DALLAS – LAWFUEL – The Law News Network – Insurers for a bankrupt Pla…

DALLAS – LAWFUEL – The Law News Network – Insurers for a bankrupt Plano, TX-based Internet company have agreed to a settlement that will recoup more than $8 million for a group of former company shareholders and the bankruptcy trustee. The settlement was approved by the bankruptcy court this afternoon.

Geoffrey Harper, a partner in Dallas’ Fish & Richardson, led a group of attorneys representing 100 former shareholders of Cool Partners Inc., which operated as an Internet service provider under the name Coollink Broadcast Network. The attorneys also represented Robert Yaquinto, trustee in the Cool Partners bankruptcy.

“We are extremely pleased to have achieved this result for a group of people who lost a lot of money because of the greed of others,” Mr. Harper says. “While they thought their investments were safe, the company was busy throwing money at Ferrari racing teams and trips to Mexico for swimsuit model calendar shoots.”

Cool Partners filed for Chapter 7 bankruptcy protection in January 2002. Soon after, the company and its officers and directors became the subject of multiple lawsuits alleging fraud, misrepresentation, wrongful conversion of corporate assets, and a variety of other claims. The lawsuit against six former company officers and directors was scheduled to begin Jan. 17, 2006 in Judge Mark Greenberg’s County Court at Law No. 5 in Dallas.

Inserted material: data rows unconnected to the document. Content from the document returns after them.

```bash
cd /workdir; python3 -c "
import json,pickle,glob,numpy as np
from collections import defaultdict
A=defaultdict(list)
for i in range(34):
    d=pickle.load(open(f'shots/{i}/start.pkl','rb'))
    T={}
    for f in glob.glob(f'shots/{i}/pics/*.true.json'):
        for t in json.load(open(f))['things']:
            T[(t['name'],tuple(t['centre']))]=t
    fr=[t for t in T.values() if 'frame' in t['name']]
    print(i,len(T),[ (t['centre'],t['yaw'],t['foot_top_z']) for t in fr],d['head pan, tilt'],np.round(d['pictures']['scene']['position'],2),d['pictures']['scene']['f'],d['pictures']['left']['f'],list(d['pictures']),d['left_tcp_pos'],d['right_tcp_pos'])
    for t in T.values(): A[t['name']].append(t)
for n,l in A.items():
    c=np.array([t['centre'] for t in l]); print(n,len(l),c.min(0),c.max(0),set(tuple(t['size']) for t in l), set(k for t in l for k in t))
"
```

The settlement was submitted to Northern District of Texas Bankruptcy Judge Harlin D. Hale, who is presiding over Cool Partners’ bankruptcy case. At today’s hearing, Judge Hale approved the settlement in all respects. In addition to $7,541,078.17 from Cool Partners’ insurers, the settlement includes a $510,000 payment from two law firms that provided legal counsel to Cool Partners prior to the company’s bankruptcy. The law firms were not formally sued in the case.

Under the proposed settlement, the group of shareholders and the bankruptcy trustee will split the proceeds evenly. Mr. Harper says the recovery will amount to approximately 25 cents on the dollar after attorneys fees.

“It’s not everyday that you see this type of recovery for a company that had virtually no assets,” Mr. Harper says. “Although both insurers put up a fierce fight, we are thankful that we were able to reach the best agreement for the trustee and the former shareholders.”

In addition to Mr. Harper, the attorneys for the shareholder and the bankruptcy trustee included Steven H. Stodghill, Victor C. Johnson and Kiprian Mendrygal from Fish & Richardson, P.C., and I. Richard Levy from I. Richard Levy, P.C.